Metro

Cops probed in ‘bid to hide DWI scent’

NYPD probers last night were investigating whether the first cops at the scene of Sunday’s fatal crash involving an allegedly DWI officer plied him with gum and water to help mask booze on his breath, sources told The Post.

Investigators with the department’s Internal Affairs Bureau began questioning the cops from Brooklyn’s 63rd Precinct after learning of the possibility.

The explosive development came as the blood-alcohol test given to the cop, Andrew Kelly of the 68th Precinct, came up all zeroes when it was finally administered more than seven hours after the crash that killed a minister’s daughter, other sources said.

If Kelly — who prosecutors said smelled of booze, had bloodshot eyes and slurred speech at the scene — had been given the gum, it would not have affected the blood test. Drinking water could lead to faster urination, which would likely rid the body of only a relatively minor amount of alcohol, experts said.

The bombshell 0.0 blood-alcohol test could cripple the criminal case against Kelly for killing Vionique Valnord in Flatlands because it may now be impossible to calculate how much booze was in his system when the crash occurred.

“The defense has a strong case,” said renowned forensic pathologist Dr. Michael Baden, who is not involved in the investigation.

A person could have a blood-alcohol level as high as 0.10 — significantly above the legal 0.08 limit — but still register a zero reading seven hours later because of the rate at which alcohol metabolizes, Baden said.

Still, Brooklyn DA Charles Hynes said, “We believe we have enough circumstantial and direct evidence to get a conviction,” according to a spokesman.

That’s small comfort to the 33-year-old Valnord’s grieving mom. “He make me cry for my daughter,” Philoisa Etienne said. “I feel sorry he got a kid. He got a wife. [But] the kid is still alive. The wife is alive . . . I got to bury my daughter Saturday.

“The blood of my daughter [is] on him.”

IAB officers began focusing on the behavior of other cops almost immediately after the incident, one source told The Post.

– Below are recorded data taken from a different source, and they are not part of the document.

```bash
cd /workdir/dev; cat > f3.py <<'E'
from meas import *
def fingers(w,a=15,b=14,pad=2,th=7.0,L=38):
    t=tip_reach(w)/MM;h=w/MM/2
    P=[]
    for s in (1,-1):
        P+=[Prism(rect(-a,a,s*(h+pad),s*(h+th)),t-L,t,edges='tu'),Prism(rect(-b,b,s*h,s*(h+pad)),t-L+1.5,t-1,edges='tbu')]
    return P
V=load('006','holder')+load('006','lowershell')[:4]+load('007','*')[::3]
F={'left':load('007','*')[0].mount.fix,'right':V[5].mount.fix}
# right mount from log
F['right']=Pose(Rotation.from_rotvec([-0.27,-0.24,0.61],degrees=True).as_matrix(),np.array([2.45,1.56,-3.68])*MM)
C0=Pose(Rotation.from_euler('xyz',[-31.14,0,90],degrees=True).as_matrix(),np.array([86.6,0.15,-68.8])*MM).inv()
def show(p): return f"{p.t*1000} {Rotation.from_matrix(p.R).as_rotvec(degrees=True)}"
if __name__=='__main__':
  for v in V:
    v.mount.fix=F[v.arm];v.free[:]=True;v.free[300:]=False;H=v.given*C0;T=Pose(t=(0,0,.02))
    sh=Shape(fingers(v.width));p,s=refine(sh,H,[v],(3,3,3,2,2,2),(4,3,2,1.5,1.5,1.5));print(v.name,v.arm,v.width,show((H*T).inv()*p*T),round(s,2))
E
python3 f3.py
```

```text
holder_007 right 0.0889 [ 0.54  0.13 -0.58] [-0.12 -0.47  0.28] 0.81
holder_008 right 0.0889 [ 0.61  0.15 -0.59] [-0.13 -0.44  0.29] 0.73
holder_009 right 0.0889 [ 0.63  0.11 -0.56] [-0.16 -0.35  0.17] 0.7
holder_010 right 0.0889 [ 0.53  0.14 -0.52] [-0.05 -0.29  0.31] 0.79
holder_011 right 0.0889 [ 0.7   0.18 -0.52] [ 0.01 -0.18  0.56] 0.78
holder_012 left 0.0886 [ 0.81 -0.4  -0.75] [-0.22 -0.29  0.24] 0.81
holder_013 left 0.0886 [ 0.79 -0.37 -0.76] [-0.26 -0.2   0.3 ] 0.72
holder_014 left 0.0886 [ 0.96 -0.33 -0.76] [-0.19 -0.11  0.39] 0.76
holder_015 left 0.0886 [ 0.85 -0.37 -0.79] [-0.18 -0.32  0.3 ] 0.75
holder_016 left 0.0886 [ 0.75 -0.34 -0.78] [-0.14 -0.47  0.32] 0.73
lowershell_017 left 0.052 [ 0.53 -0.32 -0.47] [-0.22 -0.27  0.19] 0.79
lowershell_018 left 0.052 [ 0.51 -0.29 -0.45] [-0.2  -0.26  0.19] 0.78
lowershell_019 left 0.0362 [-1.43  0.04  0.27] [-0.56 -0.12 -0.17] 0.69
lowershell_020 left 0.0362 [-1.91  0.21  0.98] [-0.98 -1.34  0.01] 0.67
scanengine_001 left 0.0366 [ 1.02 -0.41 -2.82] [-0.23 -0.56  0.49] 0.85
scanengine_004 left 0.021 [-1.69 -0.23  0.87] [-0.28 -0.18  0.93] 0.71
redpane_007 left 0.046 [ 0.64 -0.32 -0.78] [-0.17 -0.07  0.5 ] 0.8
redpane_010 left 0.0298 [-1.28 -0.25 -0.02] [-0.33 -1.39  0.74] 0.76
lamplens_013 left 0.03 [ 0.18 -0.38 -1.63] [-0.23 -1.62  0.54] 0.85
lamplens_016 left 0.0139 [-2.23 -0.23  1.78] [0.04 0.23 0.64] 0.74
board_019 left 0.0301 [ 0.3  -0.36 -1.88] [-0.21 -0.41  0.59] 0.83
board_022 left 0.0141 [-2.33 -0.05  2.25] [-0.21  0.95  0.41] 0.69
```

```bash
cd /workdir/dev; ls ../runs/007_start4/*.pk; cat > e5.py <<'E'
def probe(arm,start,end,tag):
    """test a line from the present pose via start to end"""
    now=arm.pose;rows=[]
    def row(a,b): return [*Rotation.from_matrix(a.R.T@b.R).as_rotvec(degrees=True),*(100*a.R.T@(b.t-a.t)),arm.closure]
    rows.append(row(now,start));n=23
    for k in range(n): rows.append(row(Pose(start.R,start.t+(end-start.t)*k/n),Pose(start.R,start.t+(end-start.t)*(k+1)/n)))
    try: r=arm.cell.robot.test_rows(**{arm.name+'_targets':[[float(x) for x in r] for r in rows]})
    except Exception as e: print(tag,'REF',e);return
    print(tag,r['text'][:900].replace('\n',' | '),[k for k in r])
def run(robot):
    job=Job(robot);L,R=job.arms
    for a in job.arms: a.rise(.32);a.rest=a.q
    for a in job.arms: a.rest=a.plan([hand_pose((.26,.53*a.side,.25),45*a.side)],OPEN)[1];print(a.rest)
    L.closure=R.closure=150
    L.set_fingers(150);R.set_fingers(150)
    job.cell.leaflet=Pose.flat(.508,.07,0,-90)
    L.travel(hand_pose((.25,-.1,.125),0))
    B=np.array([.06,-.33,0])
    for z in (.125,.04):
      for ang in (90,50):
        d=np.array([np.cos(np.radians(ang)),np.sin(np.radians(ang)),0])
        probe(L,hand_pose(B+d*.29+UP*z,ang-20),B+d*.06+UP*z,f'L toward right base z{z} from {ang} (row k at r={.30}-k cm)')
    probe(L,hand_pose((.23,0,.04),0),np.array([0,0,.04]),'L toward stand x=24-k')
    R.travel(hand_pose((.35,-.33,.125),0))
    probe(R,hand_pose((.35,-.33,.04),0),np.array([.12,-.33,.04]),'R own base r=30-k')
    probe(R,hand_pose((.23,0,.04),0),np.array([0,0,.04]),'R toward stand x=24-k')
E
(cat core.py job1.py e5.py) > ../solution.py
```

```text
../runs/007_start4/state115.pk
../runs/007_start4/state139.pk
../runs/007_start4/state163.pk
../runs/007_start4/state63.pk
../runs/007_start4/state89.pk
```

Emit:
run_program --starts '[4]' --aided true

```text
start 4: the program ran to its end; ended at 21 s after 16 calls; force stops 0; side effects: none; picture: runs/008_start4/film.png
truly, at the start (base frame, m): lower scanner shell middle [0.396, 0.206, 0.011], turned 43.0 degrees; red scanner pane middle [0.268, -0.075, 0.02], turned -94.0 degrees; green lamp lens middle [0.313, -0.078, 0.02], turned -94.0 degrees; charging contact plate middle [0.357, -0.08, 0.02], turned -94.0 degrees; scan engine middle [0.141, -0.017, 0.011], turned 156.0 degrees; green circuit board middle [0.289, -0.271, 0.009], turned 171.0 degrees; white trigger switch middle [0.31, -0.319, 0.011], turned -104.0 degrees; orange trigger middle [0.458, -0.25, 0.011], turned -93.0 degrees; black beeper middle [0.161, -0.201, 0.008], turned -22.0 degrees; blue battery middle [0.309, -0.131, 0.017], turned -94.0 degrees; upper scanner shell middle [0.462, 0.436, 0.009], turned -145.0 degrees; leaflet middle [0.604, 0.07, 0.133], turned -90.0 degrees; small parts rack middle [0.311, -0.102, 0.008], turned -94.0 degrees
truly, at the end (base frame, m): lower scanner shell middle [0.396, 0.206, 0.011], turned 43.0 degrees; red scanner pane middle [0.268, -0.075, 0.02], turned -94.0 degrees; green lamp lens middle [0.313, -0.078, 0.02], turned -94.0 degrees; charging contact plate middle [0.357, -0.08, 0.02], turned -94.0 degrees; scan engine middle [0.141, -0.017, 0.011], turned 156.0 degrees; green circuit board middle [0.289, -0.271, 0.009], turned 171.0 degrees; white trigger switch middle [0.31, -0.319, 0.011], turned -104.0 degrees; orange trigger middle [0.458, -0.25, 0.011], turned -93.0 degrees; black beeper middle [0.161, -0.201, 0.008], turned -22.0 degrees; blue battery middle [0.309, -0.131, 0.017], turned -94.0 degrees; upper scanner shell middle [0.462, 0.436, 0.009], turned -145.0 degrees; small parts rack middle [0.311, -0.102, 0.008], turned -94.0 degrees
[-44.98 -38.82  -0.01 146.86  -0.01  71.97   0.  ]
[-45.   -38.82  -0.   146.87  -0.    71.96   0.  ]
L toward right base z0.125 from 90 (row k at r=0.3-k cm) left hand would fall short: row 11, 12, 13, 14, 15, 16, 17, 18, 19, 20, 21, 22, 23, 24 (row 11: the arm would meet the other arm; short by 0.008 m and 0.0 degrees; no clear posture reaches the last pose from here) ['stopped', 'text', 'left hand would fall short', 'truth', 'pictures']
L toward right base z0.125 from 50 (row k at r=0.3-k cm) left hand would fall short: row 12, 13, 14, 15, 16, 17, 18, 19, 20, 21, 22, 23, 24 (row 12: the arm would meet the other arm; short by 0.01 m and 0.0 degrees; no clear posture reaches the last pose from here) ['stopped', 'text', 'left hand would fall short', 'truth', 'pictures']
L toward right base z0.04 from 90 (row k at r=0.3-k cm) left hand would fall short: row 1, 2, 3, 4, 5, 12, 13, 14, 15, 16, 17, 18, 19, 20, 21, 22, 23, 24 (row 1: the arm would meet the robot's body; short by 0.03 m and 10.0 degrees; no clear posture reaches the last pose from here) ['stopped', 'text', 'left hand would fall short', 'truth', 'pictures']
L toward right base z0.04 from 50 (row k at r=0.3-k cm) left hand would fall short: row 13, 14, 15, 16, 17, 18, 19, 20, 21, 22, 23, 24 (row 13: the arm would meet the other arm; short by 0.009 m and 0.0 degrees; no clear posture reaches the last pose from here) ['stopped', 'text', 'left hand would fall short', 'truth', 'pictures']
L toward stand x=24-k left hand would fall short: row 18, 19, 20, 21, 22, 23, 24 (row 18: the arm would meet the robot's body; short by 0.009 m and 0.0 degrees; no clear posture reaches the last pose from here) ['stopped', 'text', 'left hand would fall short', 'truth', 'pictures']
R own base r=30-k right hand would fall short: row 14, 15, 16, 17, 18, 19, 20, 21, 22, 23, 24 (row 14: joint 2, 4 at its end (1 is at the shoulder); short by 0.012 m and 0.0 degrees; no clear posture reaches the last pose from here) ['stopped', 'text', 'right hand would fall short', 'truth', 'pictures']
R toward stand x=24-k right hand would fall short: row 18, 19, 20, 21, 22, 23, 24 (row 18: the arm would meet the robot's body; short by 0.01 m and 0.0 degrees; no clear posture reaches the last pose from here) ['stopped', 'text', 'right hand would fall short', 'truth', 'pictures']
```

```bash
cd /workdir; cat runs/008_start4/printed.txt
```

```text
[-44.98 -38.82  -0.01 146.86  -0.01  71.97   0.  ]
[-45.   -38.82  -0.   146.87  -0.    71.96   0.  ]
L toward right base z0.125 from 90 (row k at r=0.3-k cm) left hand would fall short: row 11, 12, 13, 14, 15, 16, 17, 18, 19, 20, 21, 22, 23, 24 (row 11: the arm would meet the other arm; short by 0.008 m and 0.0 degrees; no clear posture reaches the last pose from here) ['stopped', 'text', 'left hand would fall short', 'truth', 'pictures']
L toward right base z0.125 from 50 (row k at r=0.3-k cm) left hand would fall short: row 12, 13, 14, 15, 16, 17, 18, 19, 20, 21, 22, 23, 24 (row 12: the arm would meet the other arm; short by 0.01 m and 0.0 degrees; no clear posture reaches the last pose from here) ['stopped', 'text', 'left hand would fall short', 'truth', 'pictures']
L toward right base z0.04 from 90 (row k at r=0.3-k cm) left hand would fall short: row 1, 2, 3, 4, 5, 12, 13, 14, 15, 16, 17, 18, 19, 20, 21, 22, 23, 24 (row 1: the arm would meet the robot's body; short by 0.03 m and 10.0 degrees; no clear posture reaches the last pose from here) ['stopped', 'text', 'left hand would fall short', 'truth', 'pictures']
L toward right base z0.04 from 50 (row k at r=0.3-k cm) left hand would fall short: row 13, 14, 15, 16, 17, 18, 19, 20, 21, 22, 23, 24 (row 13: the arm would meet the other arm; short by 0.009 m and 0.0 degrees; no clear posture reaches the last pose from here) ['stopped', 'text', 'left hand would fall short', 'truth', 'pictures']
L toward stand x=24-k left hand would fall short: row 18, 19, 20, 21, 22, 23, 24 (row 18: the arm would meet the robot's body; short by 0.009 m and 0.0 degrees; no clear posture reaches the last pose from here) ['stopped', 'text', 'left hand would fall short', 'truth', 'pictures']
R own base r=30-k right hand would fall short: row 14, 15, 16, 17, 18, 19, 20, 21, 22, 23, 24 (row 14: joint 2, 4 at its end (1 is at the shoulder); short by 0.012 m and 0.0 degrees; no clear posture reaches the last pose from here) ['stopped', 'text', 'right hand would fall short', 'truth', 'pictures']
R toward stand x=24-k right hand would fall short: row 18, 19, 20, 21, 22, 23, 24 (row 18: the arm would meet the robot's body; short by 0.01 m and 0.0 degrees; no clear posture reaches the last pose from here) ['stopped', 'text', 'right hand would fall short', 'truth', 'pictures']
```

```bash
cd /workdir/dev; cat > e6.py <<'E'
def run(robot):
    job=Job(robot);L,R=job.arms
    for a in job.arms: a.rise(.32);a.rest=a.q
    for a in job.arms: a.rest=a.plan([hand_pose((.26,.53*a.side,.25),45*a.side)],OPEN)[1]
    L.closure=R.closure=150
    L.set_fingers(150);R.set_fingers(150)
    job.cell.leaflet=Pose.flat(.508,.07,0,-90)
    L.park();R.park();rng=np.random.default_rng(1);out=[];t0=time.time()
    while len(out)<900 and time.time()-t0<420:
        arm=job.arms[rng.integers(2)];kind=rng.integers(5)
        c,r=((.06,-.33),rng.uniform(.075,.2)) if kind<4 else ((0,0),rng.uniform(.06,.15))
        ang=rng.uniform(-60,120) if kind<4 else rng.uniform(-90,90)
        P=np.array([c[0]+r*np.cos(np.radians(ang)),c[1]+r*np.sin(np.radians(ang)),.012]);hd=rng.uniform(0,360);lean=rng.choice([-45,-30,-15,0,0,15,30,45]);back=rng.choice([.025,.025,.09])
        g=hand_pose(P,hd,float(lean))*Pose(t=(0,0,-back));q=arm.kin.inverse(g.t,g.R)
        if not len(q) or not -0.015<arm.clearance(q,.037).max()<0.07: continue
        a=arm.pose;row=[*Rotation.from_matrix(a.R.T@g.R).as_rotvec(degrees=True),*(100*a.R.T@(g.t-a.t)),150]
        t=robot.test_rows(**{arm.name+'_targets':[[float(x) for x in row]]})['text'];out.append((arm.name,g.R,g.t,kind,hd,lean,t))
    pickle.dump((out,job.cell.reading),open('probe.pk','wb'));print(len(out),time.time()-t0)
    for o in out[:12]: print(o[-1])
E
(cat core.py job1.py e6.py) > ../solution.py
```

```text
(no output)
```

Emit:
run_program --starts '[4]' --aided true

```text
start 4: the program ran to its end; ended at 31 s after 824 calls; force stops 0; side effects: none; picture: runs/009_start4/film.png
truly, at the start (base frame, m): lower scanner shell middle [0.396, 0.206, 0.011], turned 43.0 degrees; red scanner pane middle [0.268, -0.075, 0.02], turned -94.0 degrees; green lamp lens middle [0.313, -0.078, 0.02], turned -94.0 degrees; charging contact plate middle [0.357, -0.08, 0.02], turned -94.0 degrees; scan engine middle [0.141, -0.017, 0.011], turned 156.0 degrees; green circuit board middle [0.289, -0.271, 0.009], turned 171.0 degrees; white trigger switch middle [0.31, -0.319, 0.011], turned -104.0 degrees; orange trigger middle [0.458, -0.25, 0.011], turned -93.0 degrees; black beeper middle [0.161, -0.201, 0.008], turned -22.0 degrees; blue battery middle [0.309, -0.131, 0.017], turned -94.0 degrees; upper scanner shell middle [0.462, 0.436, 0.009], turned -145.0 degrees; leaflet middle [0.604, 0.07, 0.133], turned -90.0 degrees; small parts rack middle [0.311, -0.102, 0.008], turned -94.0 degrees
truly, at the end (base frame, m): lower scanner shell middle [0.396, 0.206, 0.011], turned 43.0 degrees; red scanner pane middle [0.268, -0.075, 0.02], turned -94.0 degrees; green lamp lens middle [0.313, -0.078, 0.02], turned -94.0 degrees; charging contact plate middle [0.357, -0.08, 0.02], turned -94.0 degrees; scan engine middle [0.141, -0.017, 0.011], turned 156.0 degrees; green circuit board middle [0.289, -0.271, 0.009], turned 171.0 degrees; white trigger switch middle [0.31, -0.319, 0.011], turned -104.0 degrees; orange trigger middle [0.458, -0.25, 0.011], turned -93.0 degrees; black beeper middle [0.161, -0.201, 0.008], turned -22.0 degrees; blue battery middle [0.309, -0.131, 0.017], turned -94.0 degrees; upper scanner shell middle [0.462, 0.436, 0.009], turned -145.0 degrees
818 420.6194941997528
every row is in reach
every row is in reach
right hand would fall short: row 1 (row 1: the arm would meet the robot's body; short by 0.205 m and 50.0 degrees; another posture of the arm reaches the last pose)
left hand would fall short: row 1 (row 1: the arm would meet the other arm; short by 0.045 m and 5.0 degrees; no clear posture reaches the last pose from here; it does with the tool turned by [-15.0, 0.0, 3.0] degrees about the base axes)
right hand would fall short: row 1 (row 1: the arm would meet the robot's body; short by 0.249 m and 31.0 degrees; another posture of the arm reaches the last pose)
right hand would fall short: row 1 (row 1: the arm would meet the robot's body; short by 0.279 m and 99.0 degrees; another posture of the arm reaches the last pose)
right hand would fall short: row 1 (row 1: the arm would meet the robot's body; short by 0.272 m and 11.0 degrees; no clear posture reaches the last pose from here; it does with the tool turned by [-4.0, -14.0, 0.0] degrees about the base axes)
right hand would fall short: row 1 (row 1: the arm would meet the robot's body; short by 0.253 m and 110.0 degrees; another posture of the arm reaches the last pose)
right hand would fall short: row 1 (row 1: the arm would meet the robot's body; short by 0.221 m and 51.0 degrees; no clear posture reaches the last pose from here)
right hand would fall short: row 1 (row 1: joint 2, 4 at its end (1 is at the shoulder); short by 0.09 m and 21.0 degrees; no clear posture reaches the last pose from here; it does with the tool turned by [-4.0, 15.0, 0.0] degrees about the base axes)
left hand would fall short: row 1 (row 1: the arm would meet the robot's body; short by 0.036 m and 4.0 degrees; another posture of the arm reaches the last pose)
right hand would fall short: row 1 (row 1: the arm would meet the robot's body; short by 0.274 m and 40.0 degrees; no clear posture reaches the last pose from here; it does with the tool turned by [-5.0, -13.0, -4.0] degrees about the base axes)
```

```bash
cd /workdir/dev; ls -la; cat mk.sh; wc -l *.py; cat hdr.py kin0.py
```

Kelly’s passengers — off-duty Officer Michael Downs and two longtime pals who work on Wall Street — were at the scene for about 45 minutes but not questioned and left, sources said.

Downs never told any of the investigating officers he was a cop, the sources said.

He went to his mother’s house and, after conferring with a pal who’s an officer, headed to the 70th Precinct, where he works, and told a superior what happened.

The other two passengers said they were later interrogated for hours — not over the crash, but about the 63rd Precinct cops’ investigation at the scene, one source said.

Threatened with being charged with leaving the scene, the two men were told, “You’re a bunch of cowards! You killed this poor girl!” the source said.

The probers demanded to know which cops were there and even where they were standing.

“They [investigators] were worried about [the Rev. Al] Sharpton, that he would be down there” because a white cop killed a black woman, the source added.

The two men and Downs burst into tears at times, sources said.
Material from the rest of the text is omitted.